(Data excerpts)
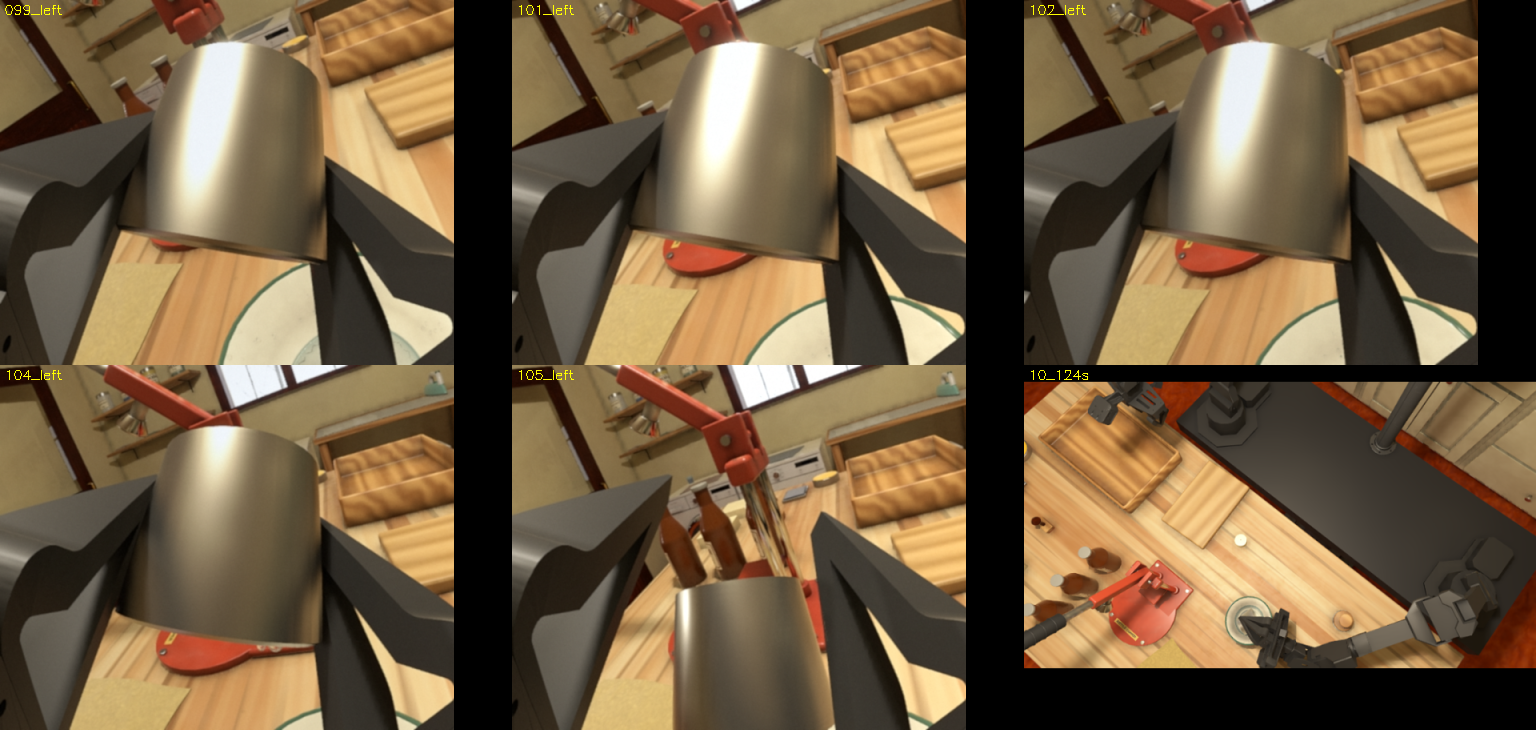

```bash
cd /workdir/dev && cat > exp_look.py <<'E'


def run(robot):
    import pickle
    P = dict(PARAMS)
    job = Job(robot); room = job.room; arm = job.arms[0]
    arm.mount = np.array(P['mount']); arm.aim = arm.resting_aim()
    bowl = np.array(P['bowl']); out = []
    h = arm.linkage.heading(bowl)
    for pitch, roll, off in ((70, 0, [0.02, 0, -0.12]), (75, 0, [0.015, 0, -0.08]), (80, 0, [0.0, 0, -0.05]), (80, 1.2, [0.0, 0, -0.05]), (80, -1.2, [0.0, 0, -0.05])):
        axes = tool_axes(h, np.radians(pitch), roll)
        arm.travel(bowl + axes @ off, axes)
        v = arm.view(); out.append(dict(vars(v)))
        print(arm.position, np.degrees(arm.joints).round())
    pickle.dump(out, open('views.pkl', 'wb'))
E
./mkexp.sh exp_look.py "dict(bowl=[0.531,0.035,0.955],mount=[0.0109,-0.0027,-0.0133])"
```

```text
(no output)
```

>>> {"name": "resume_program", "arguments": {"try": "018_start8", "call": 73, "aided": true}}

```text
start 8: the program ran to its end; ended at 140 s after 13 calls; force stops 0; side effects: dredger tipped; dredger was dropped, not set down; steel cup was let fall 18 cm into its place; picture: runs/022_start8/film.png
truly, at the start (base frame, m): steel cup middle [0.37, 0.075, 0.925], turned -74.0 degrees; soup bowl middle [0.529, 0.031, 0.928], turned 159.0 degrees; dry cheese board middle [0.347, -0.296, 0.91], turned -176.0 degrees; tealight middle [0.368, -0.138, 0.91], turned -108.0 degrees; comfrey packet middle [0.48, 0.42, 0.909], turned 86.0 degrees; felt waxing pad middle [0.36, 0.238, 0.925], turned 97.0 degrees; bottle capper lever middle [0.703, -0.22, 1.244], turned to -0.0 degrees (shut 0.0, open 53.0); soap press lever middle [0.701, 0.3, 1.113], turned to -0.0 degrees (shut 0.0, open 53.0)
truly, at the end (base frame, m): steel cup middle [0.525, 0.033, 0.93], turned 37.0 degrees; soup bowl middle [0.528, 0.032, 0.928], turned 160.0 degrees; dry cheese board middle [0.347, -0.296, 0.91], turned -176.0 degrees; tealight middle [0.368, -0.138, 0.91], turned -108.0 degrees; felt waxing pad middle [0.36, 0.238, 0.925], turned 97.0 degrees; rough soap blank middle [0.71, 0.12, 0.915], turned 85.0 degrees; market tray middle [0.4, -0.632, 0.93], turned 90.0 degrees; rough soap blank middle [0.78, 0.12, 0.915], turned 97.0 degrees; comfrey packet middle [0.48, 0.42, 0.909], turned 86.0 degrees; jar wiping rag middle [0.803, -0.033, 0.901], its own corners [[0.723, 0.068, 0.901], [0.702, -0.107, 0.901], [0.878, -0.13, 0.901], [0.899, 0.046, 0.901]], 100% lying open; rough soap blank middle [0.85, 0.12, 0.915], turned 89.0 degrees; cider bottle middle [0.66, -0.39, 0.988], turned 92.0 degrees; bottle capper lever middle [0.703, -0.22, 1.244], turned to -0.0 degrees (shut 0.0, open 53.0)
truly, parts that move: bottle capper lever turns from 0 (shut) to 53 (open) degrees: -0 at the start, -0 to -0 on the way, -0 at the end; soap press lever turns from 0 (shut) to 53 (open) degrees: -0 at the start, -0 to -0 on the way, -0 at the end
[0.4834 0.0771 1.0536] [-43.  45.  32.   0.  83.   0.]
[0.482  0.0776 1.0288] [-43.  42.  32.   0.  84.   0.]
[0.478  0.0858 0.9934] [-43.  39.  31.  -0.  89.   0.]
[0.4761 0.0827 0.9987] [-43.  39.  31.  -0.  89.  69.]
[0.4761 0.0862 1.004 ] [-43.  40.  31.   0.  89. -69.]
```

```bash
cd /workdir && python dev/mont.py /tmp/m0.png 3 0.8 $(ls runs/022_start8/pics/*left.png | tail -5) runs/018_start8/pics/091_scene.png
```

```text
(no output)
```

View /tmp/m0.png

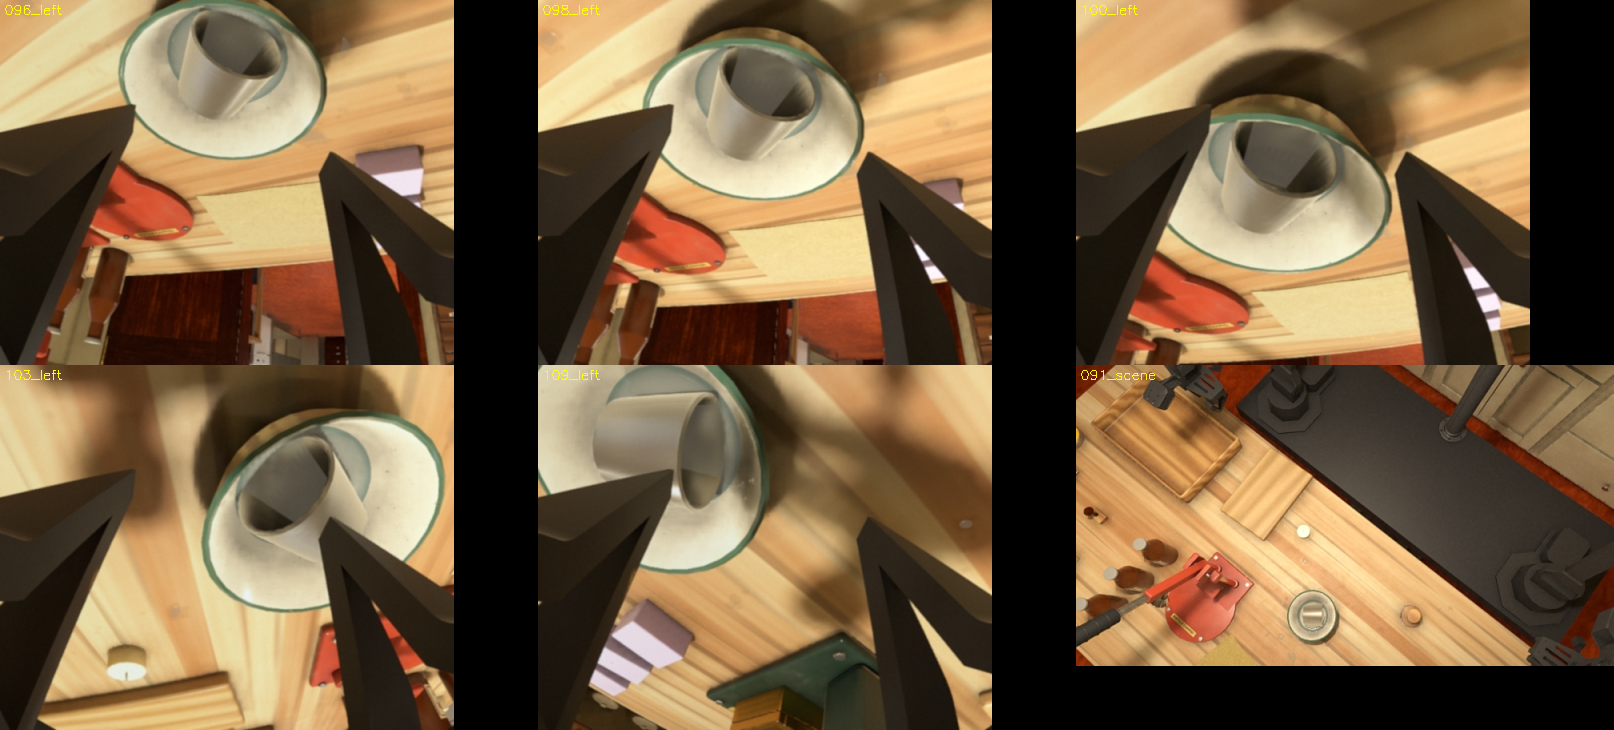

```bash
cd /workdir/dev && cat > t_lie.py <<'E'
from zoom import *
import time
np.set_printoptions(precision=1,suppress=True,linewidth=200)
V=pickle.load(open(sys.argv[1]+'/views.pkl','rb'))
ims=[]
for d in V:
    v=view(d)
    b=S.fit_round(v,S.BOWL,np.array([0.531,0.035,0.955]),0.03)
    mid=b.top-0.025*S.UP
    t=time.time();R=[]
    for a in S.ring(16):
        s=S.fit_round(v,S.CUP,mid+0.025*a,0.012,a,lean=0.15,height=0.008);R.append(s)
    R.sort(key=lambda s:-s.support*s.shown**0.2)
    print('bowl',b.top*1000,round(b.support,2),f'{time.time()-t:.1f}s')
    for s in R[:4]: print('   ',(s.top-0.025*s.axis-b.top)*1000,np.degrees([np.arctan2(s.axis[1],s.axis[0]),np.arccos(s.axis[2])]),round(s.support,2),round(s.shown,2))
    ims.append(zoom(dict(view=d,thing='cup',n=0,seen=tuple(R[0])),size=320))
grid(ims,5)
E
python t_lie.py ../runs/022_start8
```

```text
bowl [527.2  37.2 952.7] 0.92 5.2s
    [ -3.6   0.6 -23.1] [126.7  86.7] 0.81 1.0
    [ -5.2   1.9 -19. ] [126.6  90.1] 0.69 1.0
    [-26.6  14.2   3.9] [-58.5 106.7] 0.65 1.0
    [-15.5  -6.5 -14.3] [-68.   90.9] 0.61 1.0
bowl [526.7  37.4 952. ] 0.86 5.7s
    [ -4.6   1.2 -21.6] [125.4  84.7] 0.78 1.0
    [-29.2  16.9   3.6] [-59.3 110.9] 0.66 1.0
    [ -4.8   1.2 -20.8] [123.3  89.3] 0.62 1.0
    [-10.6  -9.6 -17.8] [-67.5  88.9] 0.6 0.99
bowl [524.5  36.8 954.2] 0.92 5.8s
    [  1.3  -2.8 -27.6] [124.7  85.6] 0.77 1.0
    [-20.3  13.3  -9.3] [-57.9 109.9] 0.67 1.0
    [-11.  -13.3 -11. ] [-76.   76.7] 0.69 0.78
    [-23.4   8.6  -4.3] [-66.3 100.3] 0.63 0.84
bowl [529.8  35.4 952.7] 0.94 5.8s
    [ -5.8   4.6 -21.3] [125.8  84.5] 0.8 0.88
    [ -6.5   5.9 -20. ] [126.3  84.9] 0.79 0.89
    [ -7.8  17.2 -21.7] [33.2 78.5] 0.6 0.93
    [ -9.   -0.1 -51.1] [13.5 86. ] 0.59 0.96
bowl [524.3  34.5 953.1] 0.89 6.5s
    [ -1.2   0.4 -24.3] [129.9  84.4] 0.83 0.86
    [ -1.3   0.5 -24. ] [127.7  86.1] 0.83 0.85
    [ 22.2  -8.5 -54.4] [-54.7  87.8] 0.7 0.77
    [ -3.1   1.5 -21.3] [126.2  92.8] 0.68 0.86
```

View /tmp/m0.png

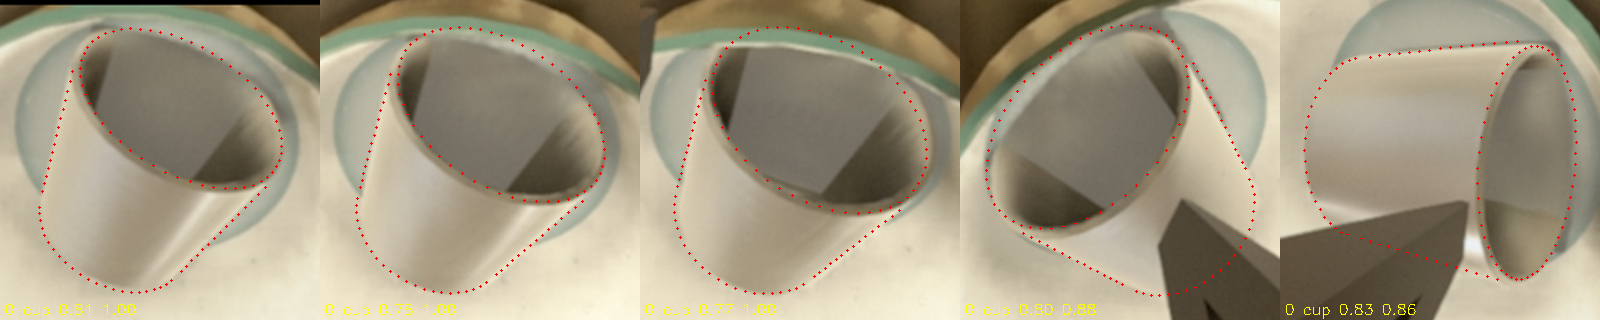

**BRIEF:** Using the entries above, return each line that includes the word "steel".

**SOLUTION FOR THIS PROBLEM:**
start 8: the program ran to its end; ended at 140 s after 13 calls; force stops 0; side effects: dredger tipped; dredger was dropped, not set down; steel cup was let fall 18 cm into its place; picture: runs/022_start8/film.png
truly, at the start (base frame, m): steel cup middle [0.37, 0.075, 0.925], turned -74.0 degrees; soup bowl middle [0.529, 0.031, 0.928], turned 159.0 degrees; dry cheese board middle [0.347, -0.296, 0.91], turned -176.0 degrees; tealight middle [0.368, -0.138, 0.91], turned -108.0 degrees; comfrey packet middle [0.48, 0.42, 0.909], turned 86.0 degrees; felt waxing pad middle [0.36, 0.238, 0.925], turned 97.0 degrees; bottle capper lever middle [0.703, -0.22, 1.244], turned to -0.0 degrees (shut 0.0, open 53.0); soap press lever middle [0.701, 0.3, 1.113], turned to -0.0 degrees (shut 0.0, open 53.0)
truly, at the end (base frame, m): steel cup middle [0.525, 0.033, 0.93], turned 37.0 degrees; soup bowl middle [0.528, 0.032, 0.928], turned 160.0 degrees; dry cheese board middle [0.347, -0.296, 0.91], turned -176.0 degrees; tealight middle [0.368, -0.138, 0.91], turned -108.0 degrees; felt waxing pad middle [0.36, 0.238, 0.925], turned 97.0 degrees; rough soap blank middle [0.71, 0.12, 0.915], turned 85.0 degrees; market tray middle [0.4, -0.632, 0.93], turned 90.0 degrees; rough soap blank middle [0.78, 0.12, 0.915], turned 97.0 degrees; comfrey packet middle [0.48, 0.42, 0.909], turned 86.0 degrees; jar wiping rag middle [0.803, -0.033, 0.901], its own corners [[0.723, 0.068, 0.901], [0.702, -0.107, 0.901], [0.878, -0.13, 0.901], [0.899, 0.046, 0.901]], 100% lying open; rough soap blank middle [0.85, 0.12, 0.915], turned 89.0 degrees; cider bottle middle [0.66, -0.39, 0.988], turned 92.0 degrees; bottle capper lever middle [0.703, -0.22, 1.244], turned to -0.0 degrees (shut 0.0, open 53.0)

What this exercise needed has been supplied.